Report of altered sensation in patients with cleft lip

Greg K Essick, Craig Dorion, Seth Rumley, Lyna Rogers, Michael Young, Carroll-Ann Trotman, Greg K Essick, Craig Dorion, Seth Rumley, Lyna Rogers, Michael Young, Carroll-Ann Trotman

Abstract

Objective: To determine whether patients with cleft lip have normal perioral sensation.

Design: Each subject was carefully questioned about the following: sensation in the face at rest, light touch of different areas, and sensation in natural situations (e.g., exposure to cold weather) that reveal sensory abnormalities. A cotton-tip applicator stick was stroked lightly across the facial skin. The subject's descriptions of the evoked sensations were used to identify and outline areas with abnormal sensation.

Setting: Data were obtained from subjects participating in a longitudinal, university-based study of the functional outcomes of lip revision surgery.

Patients: Seventeen patients with cleft lip and 12 control subjects (aged 7 to 22 years, mean 12.9 years) participated.

Results: In contrast to control subjects, 9 of 16 patients (56%) reported loss in sensation, described as decreased touch, scratch, tickle, or tingle intensity. Six other patients (38%) reported additional sensation, described as increased scratch, tickle, or tingle intensity.
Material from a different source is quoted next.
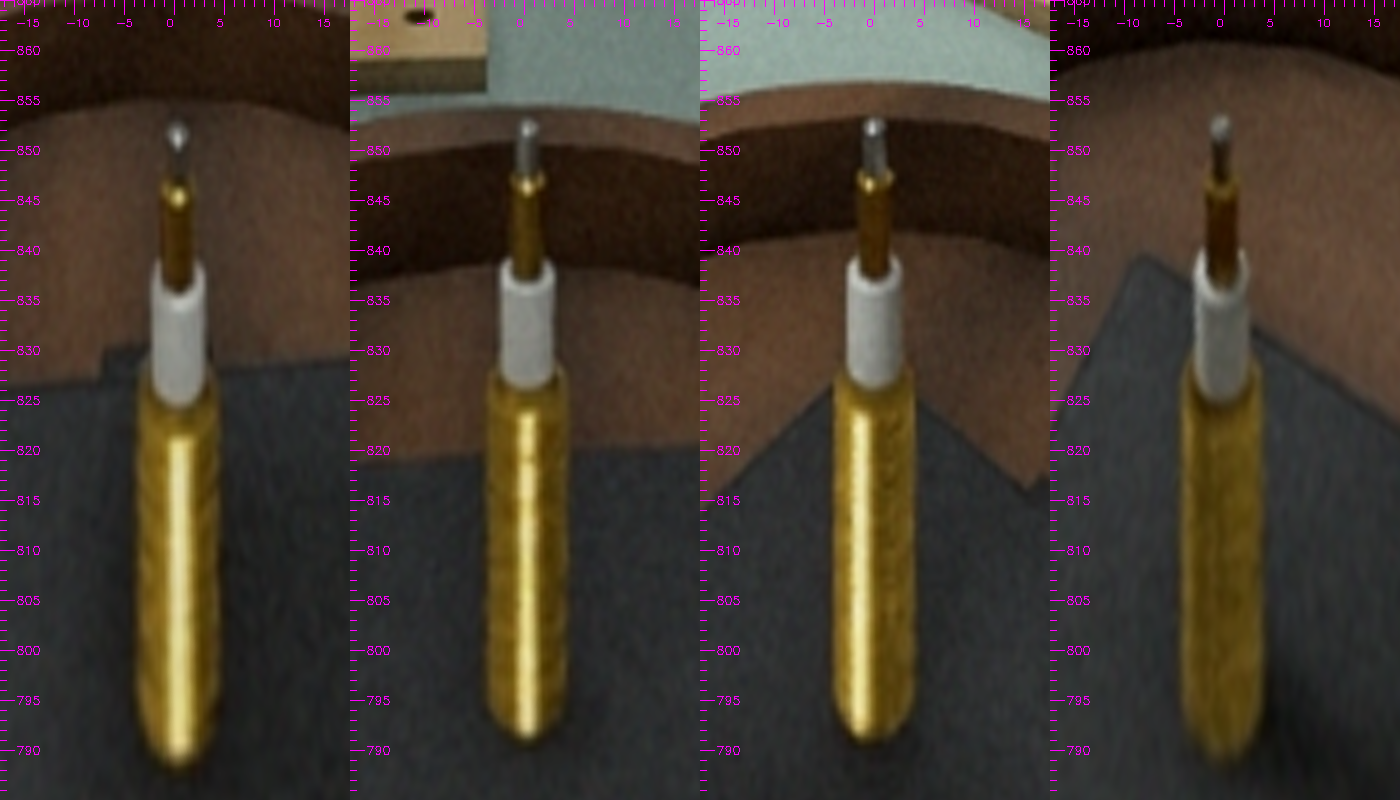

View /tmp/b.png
In eight patients, the altered sensation was restricted to the skin area flanking and including the visible scar, encompassing no more than 25% of the total area bound by the inferior nose, nasolabial grooves and inferior vermilion. In seven patients (unilateral cleft), the altered area extended to the contralateral, noncleft side of the upper lip or onto the philtrum.

Conclusions: In contrast to the literature, sensation in the upper lip of many patients with cleft lip is not normal. Loss in sensation is exhibited most commonly and limited largely to the skin overlying tissues traumatized during reconstructive surgery.

Figures

FIGURE 1
FIGURE 1
Areas of altered sensation in two of the eight patients for whom the mapped area was limited to the skin flanking and including the visible scar. A: A 16-year-old boy with bilateral cleft lip and palate. B: A 16-year-old girl with right unilateral cleft lip.
FIGURE 2
FIGURE 2
Areas of altered sensation in two of the seven patients with unilateral cleft for whom the mapped area extended contralaterally onto the noncleft side or the philtrum. The areas also extended onto the nose. A: A 21-year-old woman with right unilateral cleft lip and palate. B: A 10-year-old girl with a left unilateral cleft lip.
FIGURE 3
FIGURE 3
Repeated mapping by the same examiner of a 16-year-old female subject with a left unilateral cleft lip and palate. A: Quickly performed mapping with use of a dental explorer. B: More carefully performed mapping 2 weeks later with cotton-tip and wooden-stick stimuli.
FIGURE 4
FIGURE 4
Repeated mapping of a 16-year-old male subject with a left unilateral cleft lip and palate. A: First mapping by examiner G.E. B: Second mapping 3.5 months later by examiner C.D. See text for additional details.